Pierre le suivait, et ils repassèrent devant la maison d'Auguste, ils remontèrent et débouchèrent dans la maison des Flaviens, immense, à demi engagée encore sous la villa voisine, composée d'un grand nombre de salles, petites et grandes, sur la destination desquelles on continue à discuter. La salle du trône, la salle de justice, la salle à manger, le péristyle semblent certains. Mais, ensuite, tout n'est que fantaisie, surtout pour les pièces étroites des appartements privés. Et, d'ailleurs, pas un mur n'est entier, il n'y a là que des fondations qui affleurent, que des soubassements tronqués qui dessinent à terre le plan de l'édifice. La seule ruine conservée comme par miracle, en contrebas, est la maison qu'on prétend être celle de Livie, toute petite à côté des vastes palais voisins, et dont trois salles sont intactes, avec leurs peintures murales, des scènes mythologiques, des fleurs et des fruits, d'une singulière fraîcheur. Quant à la maison de Tibère, il n'en paraît absolument rien, les restes en sont cachés sous l'adorable jardin public, qui continue, sur le plateau, les anciens jardins Farnèse ; et, de la maison de Caligula, à côté, au-dessus du Forum, il n'existe comme pour la maison de Septime Sévère, que des substructions énormes, des contreforts, des étages entassés, des arcades hautes qui portaient le palais, sortes d'immenses sous-sols où la domesticité et les postes de gardes vivaient, gorgés, dans de continuelles ripailles. Tout ce haut sommet, dominant la ville, n'offrait donc que des vestiges à peine reconnaissables, de vastes terrains gris et nus, creusés par la pioche, hérissés de quelques pans de vieux murs ; et il fallait un effort d'imagination érudite pour reconstituer l'antique splendeur impériale qui avait triomphé là. […]

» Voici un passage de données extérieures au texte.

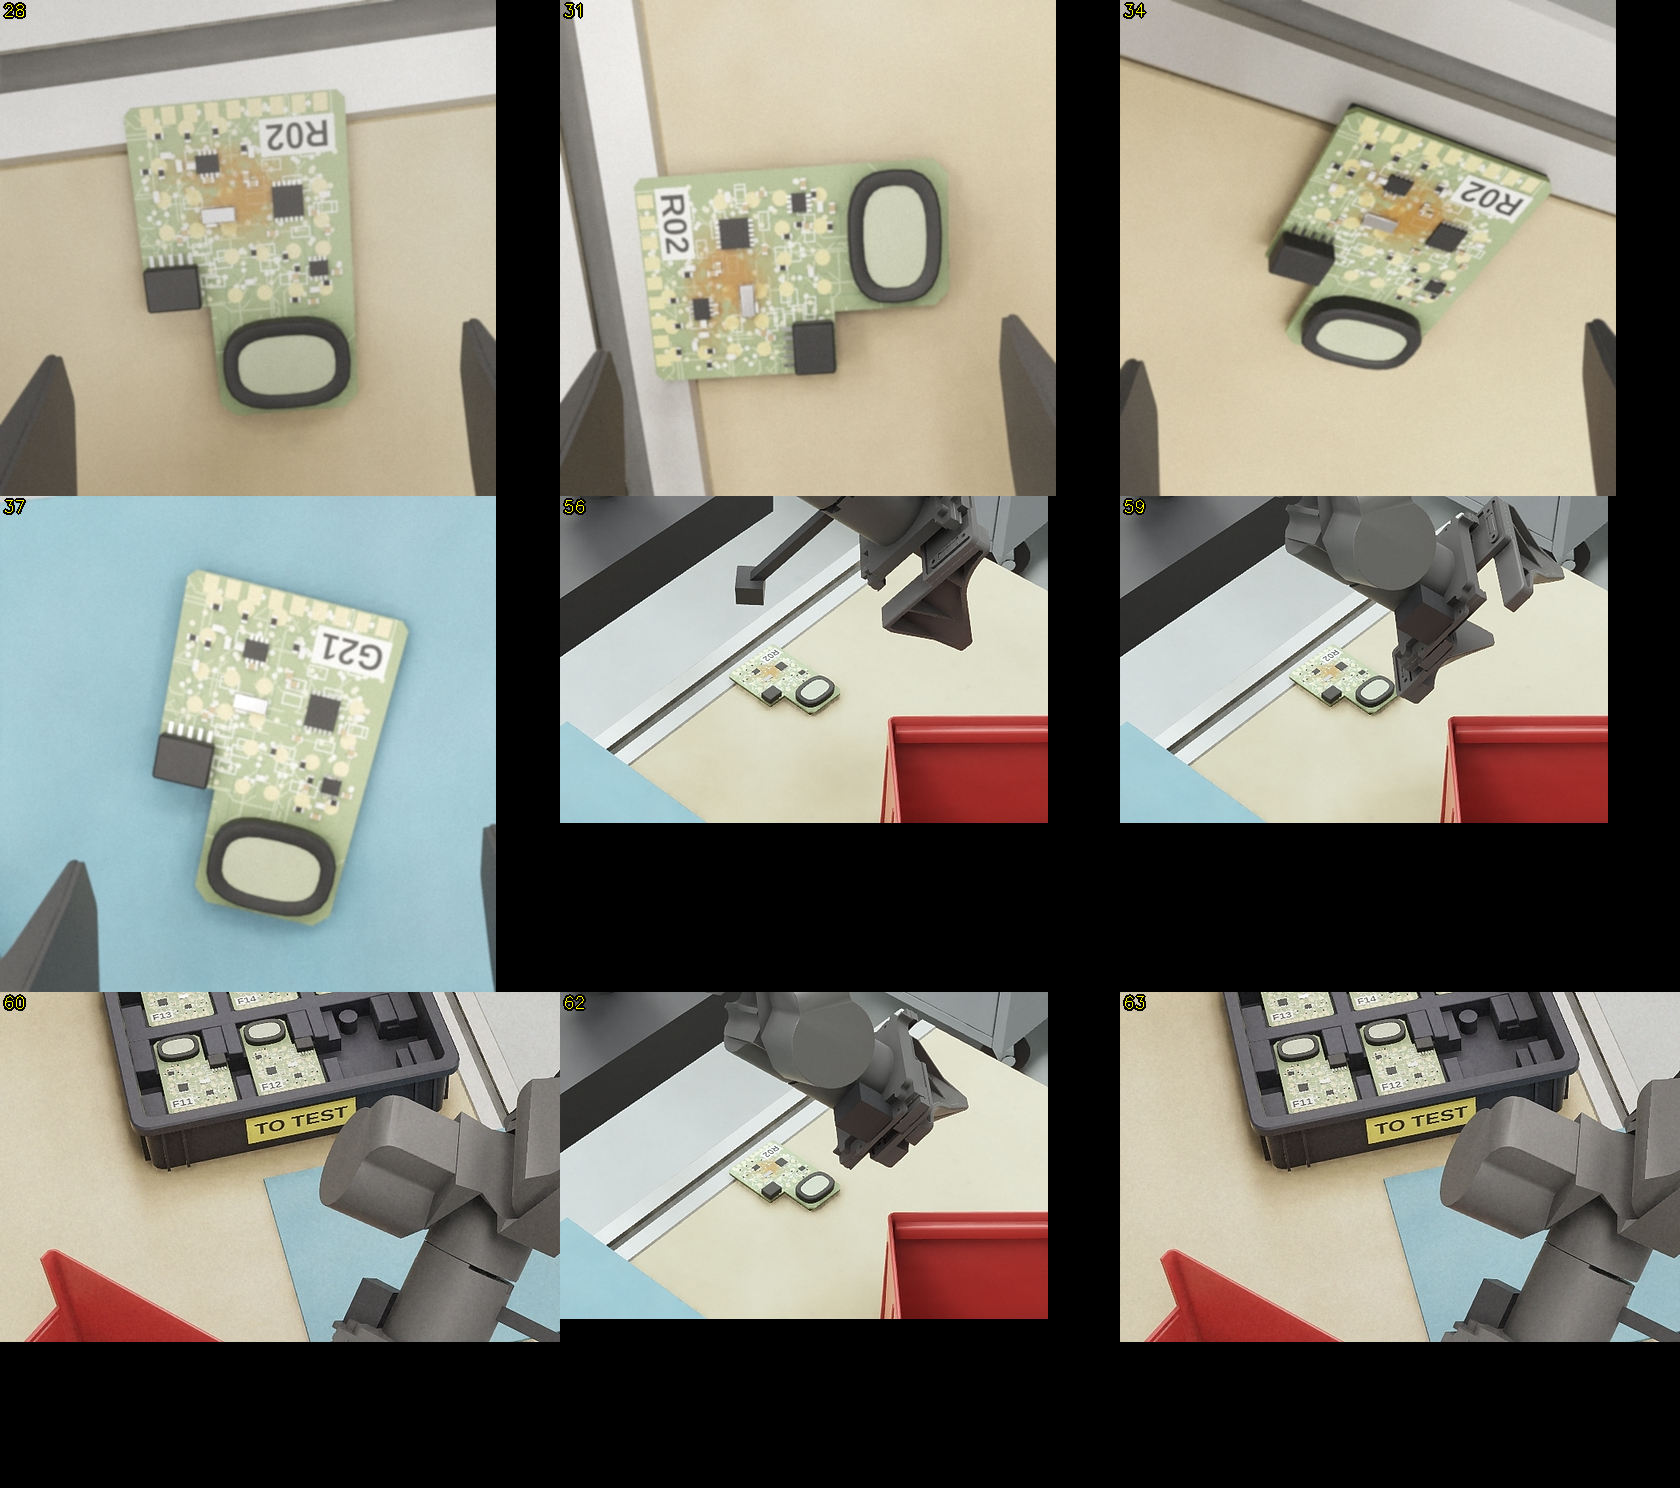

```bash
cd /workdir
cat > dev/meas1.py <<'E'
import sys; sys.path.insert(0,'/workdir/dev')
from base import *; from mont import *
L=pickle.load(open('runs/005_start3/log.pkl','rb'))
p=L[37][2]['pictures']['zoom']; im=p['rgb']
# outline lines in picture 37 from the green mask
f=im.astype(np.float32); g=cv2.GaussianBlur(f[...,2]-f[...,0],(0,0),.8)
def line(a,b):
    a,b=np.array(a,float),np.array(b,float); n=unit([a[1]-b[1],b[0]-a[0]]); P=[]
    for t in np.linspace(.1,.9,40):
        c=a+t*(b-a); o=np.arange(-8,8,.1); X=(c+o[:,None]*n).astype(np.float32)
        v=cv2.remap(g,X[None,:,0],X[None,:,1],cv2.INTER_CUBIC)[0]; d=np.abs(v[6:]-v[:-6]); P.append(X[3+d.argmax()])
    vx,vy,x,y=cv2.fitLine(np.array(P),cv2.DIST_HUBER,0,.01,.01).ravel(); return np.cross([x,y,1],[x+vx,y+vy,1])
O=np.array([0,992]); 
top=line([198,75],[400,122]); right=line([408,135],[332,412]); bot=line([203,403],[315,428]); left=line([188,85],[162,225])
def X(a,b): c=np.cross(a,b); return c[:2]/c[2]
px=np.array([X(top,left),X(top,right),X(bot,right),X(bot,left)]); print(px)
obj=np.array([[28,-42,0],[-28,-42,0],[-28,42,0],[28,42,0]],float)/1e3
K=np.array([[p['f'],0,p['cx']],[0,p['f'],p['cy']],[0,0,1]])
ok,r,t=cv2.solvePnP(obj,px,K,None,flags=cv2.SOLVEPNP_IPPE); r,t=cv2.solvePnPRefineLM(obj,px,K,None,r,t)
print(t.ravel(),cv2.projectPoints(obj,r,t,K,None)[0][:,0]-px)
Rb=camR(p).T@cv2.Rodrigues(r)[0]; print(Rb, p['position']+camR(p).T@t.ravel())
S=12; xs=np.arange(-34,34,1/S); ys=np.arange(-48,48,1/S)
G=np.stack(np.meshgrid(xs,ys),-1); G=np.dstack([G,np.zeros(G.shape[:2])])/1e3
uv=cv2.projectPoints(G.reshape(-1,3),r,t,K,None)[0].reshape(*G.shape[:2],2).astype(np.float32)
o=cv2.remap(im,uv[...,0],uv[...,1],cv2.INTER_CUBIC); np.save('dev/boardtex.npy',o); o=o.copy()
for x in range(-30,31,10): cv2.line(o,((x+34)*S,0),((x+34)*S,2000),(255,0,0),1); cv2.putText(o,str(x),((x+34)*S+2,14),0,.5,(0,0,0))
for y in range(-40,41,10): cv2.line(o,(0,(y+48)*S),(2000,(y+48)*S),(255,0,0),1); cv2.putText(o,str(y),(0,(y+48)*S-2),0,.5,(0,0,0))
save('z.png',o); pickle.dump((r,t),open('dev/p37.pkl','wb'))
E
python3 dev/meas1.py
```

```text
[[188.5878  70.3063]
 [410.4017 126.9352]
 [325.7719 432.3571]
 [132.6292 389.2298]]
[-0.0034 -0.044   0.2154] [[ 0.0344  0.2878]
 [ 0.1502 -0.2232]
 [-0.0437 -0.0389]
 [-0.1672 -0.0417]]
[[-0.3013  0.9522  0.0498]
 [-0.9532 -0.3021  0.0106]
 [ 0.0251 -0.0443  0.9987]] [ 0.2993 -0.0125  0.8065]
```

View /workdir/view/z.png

La visite classique des ruines du Palatin était finie.
Ruines du Palatin plongeant sur le Grand-Cirque
DU HAUT DU PALATIN, PIERRE DÉCOUVRE ROME (p. 176-180)
Lorsque Pierre fut remonté, il n'eut plus qu'un désir, se débarrasser du guide, rester seul dans ce jardin si discret, si rêveur, qui occupait le sommet du mont, dominant Rome. […] Ah ! quel soulagement délicieux, quand, enfin seul, il put s'asseoir un instant sur un des bancs de marbre du jardin ! […]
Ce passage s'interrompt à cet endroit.